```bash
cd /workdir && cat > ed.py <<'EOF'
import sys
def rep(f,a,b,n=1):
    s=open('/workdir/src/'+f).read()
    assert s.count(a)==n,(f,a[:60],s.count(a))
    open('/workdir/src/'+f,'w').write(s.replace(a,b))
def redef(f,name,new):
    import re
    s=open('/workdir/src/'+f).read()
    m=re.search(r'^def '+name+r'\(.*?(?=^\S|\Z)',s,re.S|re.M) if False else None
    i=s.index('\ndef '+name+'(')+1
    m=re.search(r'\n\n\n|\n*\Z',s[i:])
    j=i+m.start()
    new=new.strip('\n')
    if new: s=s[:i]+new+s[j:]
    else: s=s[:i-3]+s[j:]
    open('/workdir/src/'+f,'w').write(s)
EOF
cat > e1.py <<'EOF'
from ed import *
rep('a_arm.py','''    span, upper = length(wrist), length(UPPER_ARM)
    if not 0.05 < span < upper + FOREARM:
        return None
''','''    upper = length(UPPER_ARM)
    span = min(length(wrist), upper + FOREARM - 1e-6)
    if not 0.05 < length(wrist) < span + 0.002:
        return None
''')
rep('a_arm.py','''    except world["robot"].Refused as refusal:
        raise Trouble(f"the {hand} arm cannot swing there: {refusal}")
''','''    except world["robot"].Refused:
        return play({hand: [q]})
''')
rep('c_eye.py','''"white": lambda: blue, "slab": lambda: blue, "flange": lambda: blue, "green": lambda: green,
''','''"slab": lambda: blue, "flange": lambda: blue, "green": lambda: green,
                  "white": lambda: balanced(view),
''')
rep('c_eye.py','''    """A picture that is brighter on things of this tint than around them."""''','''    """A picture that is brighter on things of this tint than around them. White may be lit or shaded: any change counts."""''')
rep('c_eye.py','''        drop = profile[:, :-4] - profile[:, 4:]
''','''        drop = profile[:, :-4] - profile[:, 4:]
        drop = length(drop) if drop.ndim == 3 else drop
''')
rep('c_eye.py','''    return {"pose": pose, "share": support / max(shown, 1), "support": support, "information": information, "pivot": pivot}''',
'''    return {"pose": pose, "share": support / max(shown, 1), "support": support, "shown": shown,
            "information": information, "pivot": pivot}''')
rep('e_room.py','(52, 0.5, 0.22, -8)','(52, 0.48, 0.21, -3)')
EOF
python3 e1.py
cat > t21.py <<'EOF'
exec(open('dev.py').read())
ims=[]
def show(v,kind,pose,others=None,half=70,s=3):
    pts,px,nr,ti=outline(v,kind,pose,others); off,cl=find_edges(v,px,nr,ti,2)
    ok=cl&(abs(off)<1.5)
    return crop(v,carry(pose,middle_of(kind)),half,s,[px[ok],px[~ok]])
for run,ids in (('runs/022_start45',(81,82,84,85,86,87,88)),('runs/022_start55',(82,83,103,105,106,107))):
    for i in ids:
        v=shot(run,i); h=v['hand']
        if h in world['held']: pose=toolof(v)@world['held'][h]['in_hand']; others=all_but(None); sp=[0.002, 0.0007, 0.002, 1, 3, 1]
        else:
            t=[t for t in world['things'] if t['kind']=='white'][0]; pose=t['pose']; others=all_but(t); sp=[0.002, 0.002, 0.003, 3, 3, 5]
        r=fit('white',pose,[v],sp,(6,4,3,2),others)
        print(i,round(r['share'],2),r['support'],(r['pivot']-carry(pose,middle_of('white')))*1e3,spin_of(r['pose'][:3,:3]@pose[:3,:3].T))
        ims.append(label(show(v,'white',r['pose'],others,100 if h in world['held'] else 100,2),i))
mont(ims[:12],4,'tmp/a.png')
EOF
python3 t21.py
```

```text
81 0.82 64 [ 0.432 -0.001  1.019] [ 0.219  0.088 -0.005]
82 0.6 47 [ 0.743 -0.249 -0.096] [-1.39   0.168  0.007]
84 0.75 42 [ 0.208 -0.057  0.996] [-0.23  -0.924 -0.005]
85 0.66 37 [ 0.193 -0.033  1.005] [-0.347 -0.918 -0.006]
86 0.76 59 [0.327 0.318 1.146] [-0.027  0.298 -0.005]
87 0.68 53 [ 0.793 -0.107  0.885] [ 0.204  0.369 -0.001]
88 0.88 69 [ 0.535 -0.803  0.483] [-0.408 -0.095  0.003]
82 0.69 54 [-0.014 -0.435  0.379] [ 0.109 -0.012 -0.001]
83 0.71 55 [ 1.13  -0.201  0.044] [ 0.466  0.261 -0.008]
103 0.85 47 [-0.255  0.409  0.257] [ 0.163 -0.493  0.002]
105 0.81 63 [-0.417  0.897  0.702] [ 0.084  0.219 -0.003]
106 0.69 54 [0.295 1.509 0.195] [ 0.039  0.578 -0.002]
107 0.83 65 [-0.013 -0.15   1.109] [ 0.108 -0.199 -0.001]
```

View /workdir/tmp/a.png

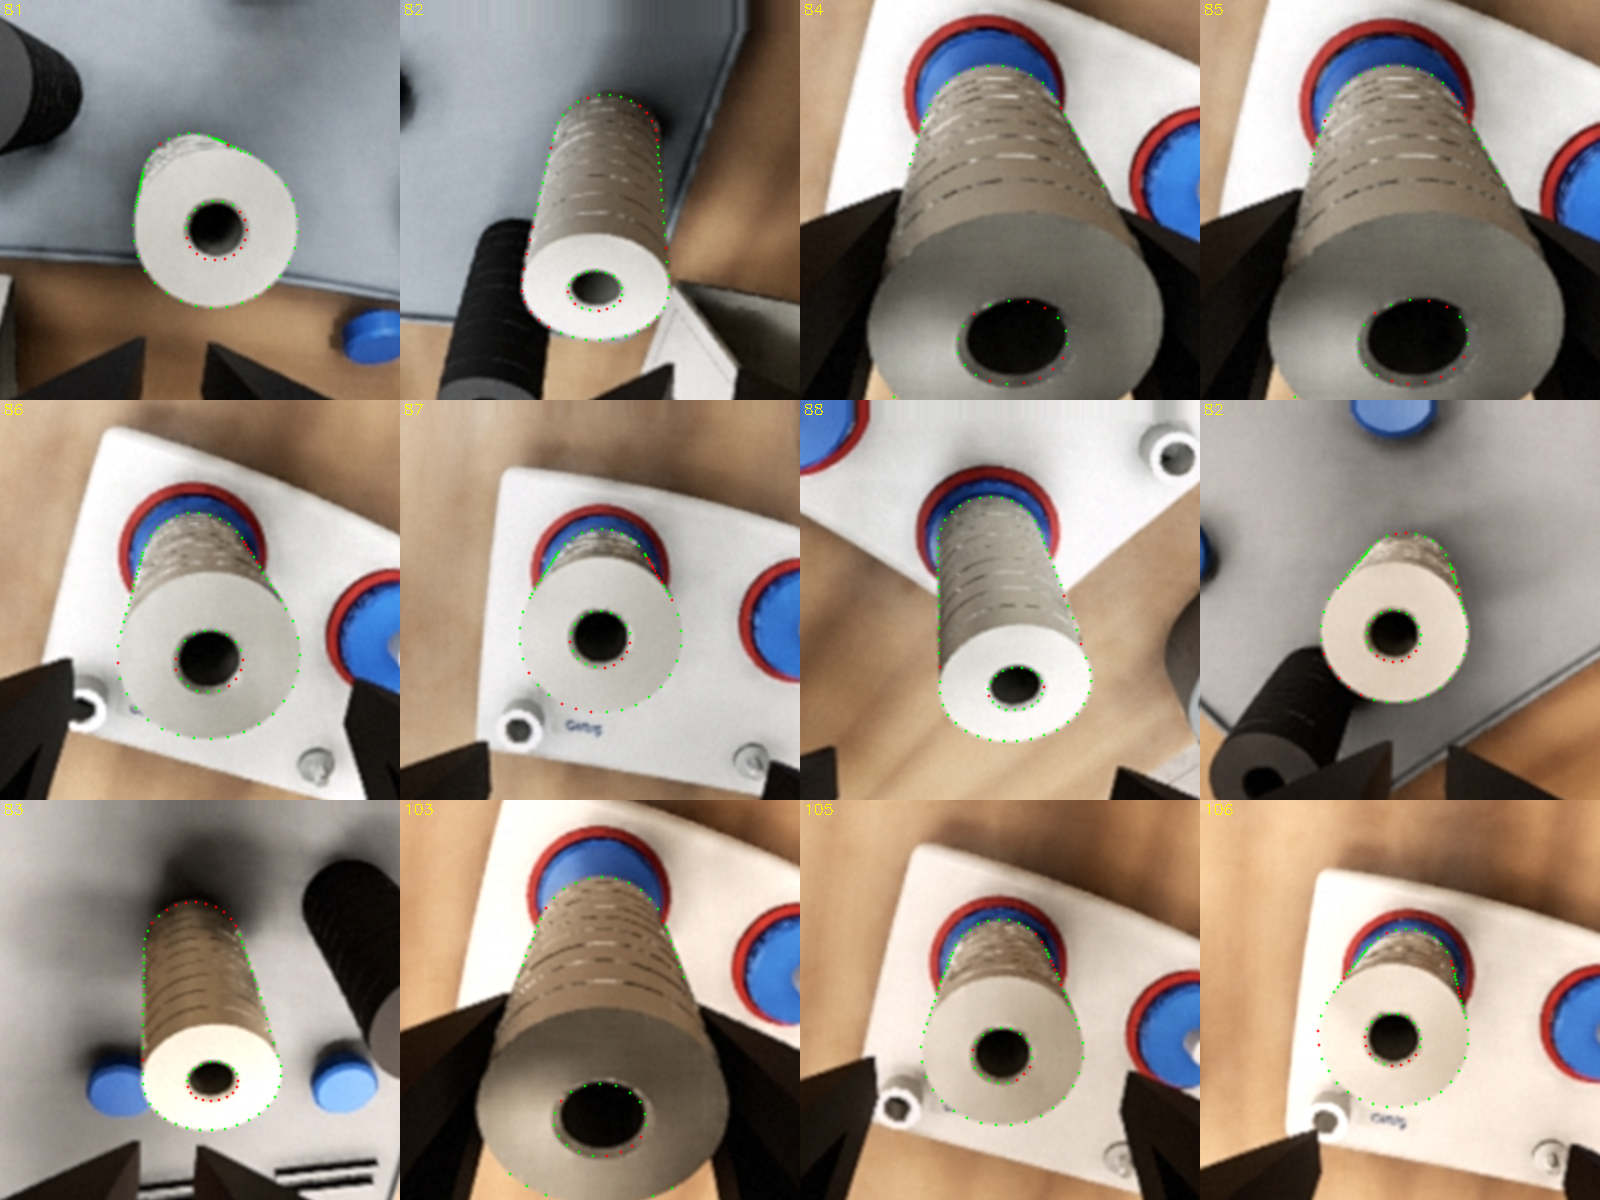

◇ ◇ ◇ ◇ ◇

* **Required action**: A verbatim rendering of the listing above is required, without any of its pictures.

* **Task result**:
```bash
cd /workdir && cat > ed.py <<'EOF'
import sys
def rep(f,a,b,n=1):
    s=open('/workdir/src/'+f).read()
    assert s.count(a)==n,(f,a[:60],s.count(a))
    open('/workdir/src/'+f,'w').write(s.replace(a,b))
def redef(f,name,new):
    import re
    s=open('/workdir/src/'+f).read()
    m=re.search(r'^def '+name+r'\(.*?(?=^\S|\Z)',s,re.S|re.M) if False else None
    i=s.index('\ndef '+name+'(')+1
    m=re.search(r'\n\n\n|\n*\Z',s[i:])
    j=i+m.start()
    new=new.strip('\n')
    if new: s=s[:i]+new+s[j:]
    else: s=s[:i-3]+s[j:]
    open('/workdir/src/'+f,'w').write(s)
EOF
cat > e1.py <<'EOF'
from ed import *
rep('a_arm.py','''    span, upper = length(wrist), length(UPPER_ARM)
    if not 0.05 < span < upper + FOREARM:
        return None
''','''    upper = length(UPPER_ARM)
    span = min(length(wrist), upper + FOREARM - 1e-6)
    if not 0.05 < length(wrist) < span + 0.002:
        return None
''')
rep('a_arm.py','''    except world["robot"].Refused as refusal:
        raise Trouble(f"the {hand} arm cannot swing there: {refusal}")
''','''    except world["robot"].Refused:
        return play({hand: [q]})
''')
rep('c_eye.py','''"white": lambda: blue, "slab": lambda: blue, "flange": lambda: blue, "green": lambda: green,
''','''"slab": lambda: blue, "flange": lambda: blue, "green": lambda: green,
                  "white": lambda: balanced(view),
''')
rep('c_eye.py','''    """A picture that is brighter on things of this tint than around them."""''','''    """A picture that is brighter on things of this tint than around them. White may be lit or shaded: any change counts."""''')
rep('c_eye.py','''        drop = profile[:, :-4] - profile[:, 4:]
''','''        drop = profile[:, :-4] - profile[:, 4:]
        drop = length(drop) if drop.ndim == 3 else drop
''')
rep('c_eye.py','''    return {"pose": pose, "share": support / max(shown, 1), "support": support, "information": information, "pivot": pivot}''',
'''    return {"pose": pose, "share": support / max(shown, 1), "support": support, "shown": shown,
            "information": information, "pivot": pivot}''')
rep('e_room.py','(52, 0.5, 0.22, -8)','(52, 0.48, 0.21, -3)')
EOF
python3 e1.py
cat > t21.py <<'EOF'
exec(open('dev.py').read())
ims=[]
def show(v,kind,pose,others=None,half=70,s=3):
    pts,px,nr,ti=outline(v,kind,pose,others); off,cl=find_edges(v,px,nr,ti,2)
    ok=cl&(abs(off)<1.5)
    return crop(v,carry(pose,middle_of(kind)),half,s,[px[ok],px[~ok]])
for run,ids in (('runs/022_start45',(81,82,84,85,86,87,88)),('runs/022_start55',(82,83,103,105,106,107))):
    for i in ids:
        v=shot(run,i); h=v['hand']
        if h in world['held']: pose=toolof(v)@world['held'][h]['in_hand']; others=all_but(None); sp=[0.002, 0.0007, 0.002, 1, 3, 1]
        else:
            t=[t for t in world['things'] if t['kind']=='white'][0]; pose=t['pose']; others=all_but(t); sp=[0.002, 0.002, 0.003, 3, 3, 5]
        r=fit('white',pose,[v],sp,(6,4,3,2),others)
        print(i,round(r['share'],2),r['support'],(r['pivot']-carry(pose,middle_of('white')))*1e3,spin_of(r['pose'][:3,:3]@pose[:3,:3].T))
        ims.append(label(show(v,'white',r['pose'],others,100 if h in world['held'] else 100,2),i))
mont(ims[:12],4,'tmp/a.png')
EOF
python3 t21.py
```

```text
81 0.82 64 [ 0.432 -0.001  1.019] [ 0.219  0.088 -0.005]
82 0.6 47 [ 0.743 -0.249 -0.096] [-1.39   0.168  0.007]
84 0.75 42 [ 0.208 -0.057  0.996] [-0.23  -0.924 -0.005]
85 0.66 37 [ 0.193 -0.033  1.005] [-0.347 -0.918 -0.006]
86 0.76 59 [0.327 0.318 1.146] [-0.027  0.298 -0.005]
87 0.68 53 [ 0.793 -0.107  0.885] [ 0.204  0.369 -0.001]
88 0.88 69 [ 0.535 -0.803  0.483] [-0.408 -0.095  0.003]
82 0.69 54 [-0.014 -0.435  0.379] [ 0.109 -0.012 -0.001]
83 0.71 55 [ 1.13  -0.201  0.044] [ 0.466  0.261 -0.008]
103 0.85 47 [-0.255  0.409  0.257] [ 0.163 -0.493  0.002]
105 0.81 63 [-0.417  0.897  0.702] [ 0.084  0.219 -0.003]
106 0.69 54 [0.295 1.509 0.195] [ 0.039  0.578 -0.002]
107 0.83 65 [-0.013 -0.15   1.109] [ 0.108 -0.199 -0.001]
```

View /workdir/tmp/a.png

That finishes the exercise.